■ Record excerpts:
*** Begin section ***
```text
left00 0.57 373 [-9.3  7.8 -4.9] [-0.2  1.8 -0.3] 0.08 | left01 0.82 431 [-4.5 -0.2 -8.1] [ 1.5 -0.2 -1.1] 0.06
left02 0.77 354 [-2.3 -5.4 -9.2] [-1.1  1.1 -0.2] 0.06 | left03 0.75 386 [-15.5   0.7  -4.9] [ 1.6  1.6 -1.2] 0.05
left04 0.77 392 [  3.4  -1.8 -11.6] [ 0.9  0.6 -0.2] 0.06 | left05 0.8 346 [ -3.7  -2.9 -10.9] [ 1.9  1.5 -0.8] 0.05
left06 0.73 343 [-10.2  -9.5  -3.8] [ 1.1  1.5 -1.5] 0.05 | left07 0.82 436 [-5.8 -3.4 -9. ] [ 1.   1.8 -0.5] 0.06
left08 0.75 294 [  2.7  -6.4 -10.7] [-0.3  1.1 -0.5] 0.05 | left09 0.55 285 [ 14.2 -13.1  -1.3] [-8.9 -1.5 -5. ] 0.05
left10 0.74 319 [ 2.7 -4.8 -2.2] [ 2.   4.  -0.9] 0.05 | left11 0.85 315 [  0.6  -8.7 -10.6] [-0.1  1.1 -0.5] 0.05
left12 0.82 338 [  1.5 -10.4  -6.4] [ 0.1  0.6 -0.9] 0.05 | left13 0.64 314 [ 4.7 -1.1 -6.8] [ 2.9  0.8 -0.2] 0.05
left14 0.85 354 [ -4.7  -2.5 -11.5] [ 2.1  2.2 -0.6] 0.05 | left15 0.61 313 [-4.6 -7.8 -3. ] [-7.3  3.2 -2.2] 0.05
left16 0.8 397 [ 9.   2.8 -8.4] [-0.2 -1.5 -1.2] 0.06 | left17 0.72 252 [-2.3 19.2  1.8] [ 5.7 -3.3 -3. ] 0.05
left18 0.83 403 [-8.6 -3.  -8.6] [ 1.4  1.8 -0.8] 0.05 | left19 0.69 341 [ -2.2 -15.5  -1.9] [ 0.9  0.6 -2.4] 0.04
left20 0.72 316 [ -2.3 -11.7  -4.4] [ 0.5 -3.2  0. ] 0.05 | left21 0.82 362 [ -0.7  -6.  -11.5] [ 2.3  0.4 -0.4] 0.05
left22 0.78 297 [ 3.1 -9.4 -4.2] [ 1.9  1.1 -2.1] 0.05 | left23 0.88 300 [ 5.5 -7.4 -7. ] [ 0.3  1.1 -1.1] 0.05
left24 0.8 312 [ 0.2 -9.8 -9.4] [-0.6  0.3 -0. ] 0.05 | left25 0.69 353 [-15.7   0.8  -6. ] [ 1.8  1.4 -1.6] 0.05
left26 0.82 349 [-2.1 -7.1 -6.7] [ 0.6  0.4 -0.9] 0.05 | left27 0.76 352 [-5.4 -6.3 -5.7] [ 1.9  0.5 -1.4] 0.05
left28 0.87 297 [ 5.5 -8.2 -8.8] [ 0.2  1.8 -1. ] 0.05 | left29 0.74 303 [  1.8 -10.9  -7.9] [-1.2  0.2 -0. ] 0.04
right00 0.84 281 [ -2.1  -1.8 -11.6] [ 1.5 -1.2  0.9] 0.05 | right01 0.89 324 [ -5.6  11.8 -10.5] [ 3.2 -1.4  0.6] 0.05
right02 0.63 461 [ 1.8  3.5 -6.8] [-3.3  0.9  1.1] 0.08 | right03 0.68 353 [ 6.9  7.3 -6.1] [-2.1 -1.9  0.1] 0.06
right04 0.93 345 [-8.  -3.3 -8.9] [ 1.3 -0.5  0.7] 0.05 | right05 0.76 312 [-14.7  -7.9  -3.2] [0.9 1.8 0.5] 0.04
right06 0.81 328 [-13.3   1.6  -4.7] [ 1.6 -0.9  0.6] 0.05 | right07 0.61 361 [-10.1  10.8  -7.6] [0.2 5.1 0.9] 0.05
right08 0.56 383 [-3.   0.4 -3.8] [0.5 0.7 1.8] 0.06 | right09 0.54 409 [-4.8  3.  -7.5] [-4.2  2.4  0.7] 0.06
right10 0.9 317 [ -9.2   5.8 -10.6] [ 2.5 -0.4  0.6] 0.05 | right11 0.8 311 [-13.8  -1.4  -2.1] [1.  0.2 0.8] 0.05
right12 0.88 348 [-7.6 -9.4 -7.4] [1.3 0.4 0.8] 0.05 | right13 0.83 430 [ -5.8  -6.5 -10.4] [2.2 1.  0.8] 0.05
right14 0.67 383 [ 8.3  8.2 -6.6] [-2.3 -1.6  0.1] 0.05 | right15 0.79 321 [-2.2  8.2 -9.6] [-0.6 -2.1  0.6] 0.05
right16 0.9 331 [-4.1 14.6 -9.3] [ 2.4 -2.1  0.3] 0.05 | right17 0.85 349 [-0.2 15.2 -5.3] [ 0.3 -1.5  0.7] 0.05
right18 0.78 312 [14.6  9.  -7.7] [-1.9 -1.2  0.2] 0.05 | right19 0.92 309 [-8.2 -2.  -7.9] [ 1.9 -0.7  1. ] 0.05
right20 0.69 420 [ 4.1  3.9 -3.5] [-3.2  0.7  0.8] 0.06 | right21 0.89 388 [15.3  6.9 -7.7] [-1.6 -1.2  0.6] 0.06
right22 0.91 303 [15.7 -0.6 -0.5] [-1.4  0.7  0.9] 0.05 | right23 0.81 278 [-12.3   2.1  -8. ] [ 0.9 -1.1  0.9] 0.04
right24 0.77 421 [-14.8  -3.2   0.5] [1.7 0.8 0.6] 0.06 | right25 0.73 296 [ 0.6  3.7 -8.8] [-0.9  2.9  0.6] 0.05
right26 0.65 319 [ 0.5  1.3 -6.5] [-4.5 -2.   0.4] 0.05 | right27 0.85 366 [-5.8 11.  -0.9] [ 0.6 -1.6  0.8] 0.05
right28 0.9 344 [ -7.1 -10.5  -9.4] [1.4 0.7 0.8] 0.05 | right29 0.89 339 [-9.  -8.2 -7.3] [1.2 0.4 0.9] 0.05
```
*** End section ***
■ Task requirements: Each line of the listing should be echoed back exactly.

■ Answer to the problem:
```text
left00 0.57 373 [-9.3  7.8 -4.9] [-0.2  1.8 -0.3] 0.08 | left01 0.82 431 [-4.5 -0.2 -8.1] [ 1.5 -0.2 -1.1] 0.06
left02 0.77 354 [-2.3 -5.4 -9.2] [-1.1  1.1 -0.2] 0.06 | left03 0.75 386 [-15.5   0.7  -4.9] [ 1.6  1.6 -1.2] 0.05
left04 0.77 392 [  3.4  -1.8 -11.6] [ 0.9  0.6 -0.2] 0.06 | left05 0.8 346 [ -3.7  -2.9 -10.9] [ 1.9  1.5 -0.8] 0.05
left06 0.73 343 [-10.2  -9.5  -3.8] [ 1.1  1.5 -1.5] 0.05 | left07 0.82 436 [-5.8 -3.4 -9. ] [ 1.   1.8 -0.5] 0.06
left08 0.75 294 [  2.7  -6.4 -10.7] [-0.3  1.1 -0.5] 0.05 | left09 0.55 285 [ 14.2 -13.1  -1.3] [-8.9 -1.5 -5. ] 0.05
left10 0.74 319 [ 2.7 -4.8 -2.2] [ 2.   4.  -0.9] 0.05 | left11 0.85 315 [  0.6  -8.7 -10.6] [-0.1  1.1 -0.5] 0.05
left12 0.82 338 [  1.5 -10.4  -6.4] [ 0.1  0.6 -0.9] 0.05 | left13 0.64 314 [ 4.7 -1.1 -6.8] [ 2.9  0.8 -0.2] 0.05
left14 0.85 354 [ -4.7  -2.5 -11.5] [ 2.1  2.2 -0.6] 0.05 | left15 0.61 313 [-4.6 -7.8 -3. ] [-7.3  3.2 -2.2] 0.05
left16 0.8 397 [ 9.   2.8 -8.4] [-0.2 -1.5 -1.2] 0.06 | left17 0.72 252 [-2.3 19.2  1.8] [ 5.7 -3.3 -3. ] 0.05
left18 0.83 403 [-8.6 -3.  -8.6] [ 1.4  1.8 -0.8] 0.05 | left19 0.69 341 [ -2.2 -15.5  -1.9] [ 0.9  0.6 -2.4] 0.04
left20 0.72 316 [ -2.3 -11.7  -4.4] [ 0.5 -3.2  0. ] 0.05 | left21 0.82 362 [ -0.7  -6.  -11.5] [ 2.3  0.4 -0.4] 0.05
left22 0.78 297 [ 3.1 -9.4 -4.2] [ 1.9  1.1 -2.1] 0.05 | left23 0.88 300 [ 5.5 -7.4 -7. ] [ 0.3  1.1 -1.1] 0.05
left24 0.8 312 [ 0.2 -9.8 -9.4] [-0.6  0.3 -0. ] 0.05 | left25 0.69 353 [-15.7   0.8  -6. ] [ 1.8  1.4 -1.6] 0.05
left26 0.82 349 [-2.1 -7.1 -6.7] [ 0.6  0.4 -0.9] 0.05 | left27 0.76 352 [-5.4 -6.3 -5.7] [ 1.9  0.5 -1.4] 0.05
left28 0.87 297 [ 5.5 -8.2 -8.8] [ 0.2  1.8 -1. ] 0.05 | left29 0.74 303 [  1.8 -10.9  -7.9] [-1.2  0.2 -0. ] 0.04
right00 0.84 281 [ -2.1  -1.8 -11.6] [ 1.5 -1.2  0.9] 0.05 | right01 0.89 324 [ -5.6  11.8 -10.5] [ 3.2 -1.4  0.6] 0.05
right02 0.63 461 [ 1.8  3.5 -6.8] [-3.3  0.9  1.1] 0.08 | right03 0.68 353 [ 6.9  7.3 -6.1] [-2.1 -1.9  0.1] 0.06
right04 0.93 345 [-8.  -3.3 -8.9] [ 1.3 -0.5  0.7] 0.05 | right05 0.76 312 [-14.7  -7.9  -3.2] [0.9 1.8 0.5] 0.04
right06 0.81 328 [-13.3   1.6  -4.7] [ 1.6 -0.9  0.6] 0.05 | right07 0.61 361 [-10.1  10.8  -7.6] [0.2 5.1 0.9] 0.05
right08 0.56 383 [-3.   0.4 -3.8] [0.5 0.7 1.8] 0.06 | right09 0.54 409 [-4.8  3.  -7.5] [-4.2  2.4  0.7] 0.06
right10 0.9 317 [ -9.2   5.8 -10.6] [ 2.5 -0.4  0.6] 0.05 | right11 0.8 311 [-13.8  -1.4  -2.1] [1.  0.2 0.8] 0.05
right12 0.88 348 [-7.6 -9.4 -7.4] [1.3 0.4 0.8] 0.05 | right13 0.83 430 [ -5.8  -6.5 -10.4] [2.2 1.  0.8] 0.05
right14 0.67 383 [ 8.3  8.2 -6.6] [-2.3 -1.6  0.1] 0.05 | right15 0.79 321 [-2.2  8.2 -9.6] [-0.6 -2.1  0.6] 0.05
right16 0.9 331 [-4.1 14.6 -9.3] [ 2.4 -2.1  0.3] 0.05 | right17 0.85 349 [-0.2 15.2 -5.3] [ 0.3 -1.5  0.7] 0.05
right18 0.78 312 [14.6  9.  -7.7] [-1.9 -1.2  0.2] 0.05 | right19 0.92 309 [-8.2 -2.  -7.9] [ 1.9 -0.7  1. ] 0.05
right20 0.69 420 [ 4.1  3.9 -3.5] [-3.2  0.7  0.8] 0.06 | right21 0.89 388 [15.3  6.9 -7.7] [-1.6 -1.2  0.6] 0.06
right22 0.91 303 [15.7 -0.6 -0.5] [-1.4  0.7  0.9] 0.05 | right23 0.81 278 [-12.3   2.1  -8. ] [ 0.9 -1.1  0.9] 0.04
right24 0.77 421 [-14.8  -3.2   0.5] [1.7 0.8 0.6] 0.06 | right25 0.73 296 [ 0.6  3.7 -8.8] [-0.9  2.9  0.6] 0.05
right26 0.65 319 [ 0.5  1.3 -6.5] [-4.5 -2.   0.4] 0.05 | right27 0.85 366 [-5.8 11.  -0.9] [ 0.6 -1.6  0.8] 0.05
right28 0.9 344 [ -7.1 -10.5  -9.4] [1.4 0.7 0.8] 0.05 | right29 0.89 339 [-9.  -8.2 -7.3] [1.2 0.4 0.9] 0.05
```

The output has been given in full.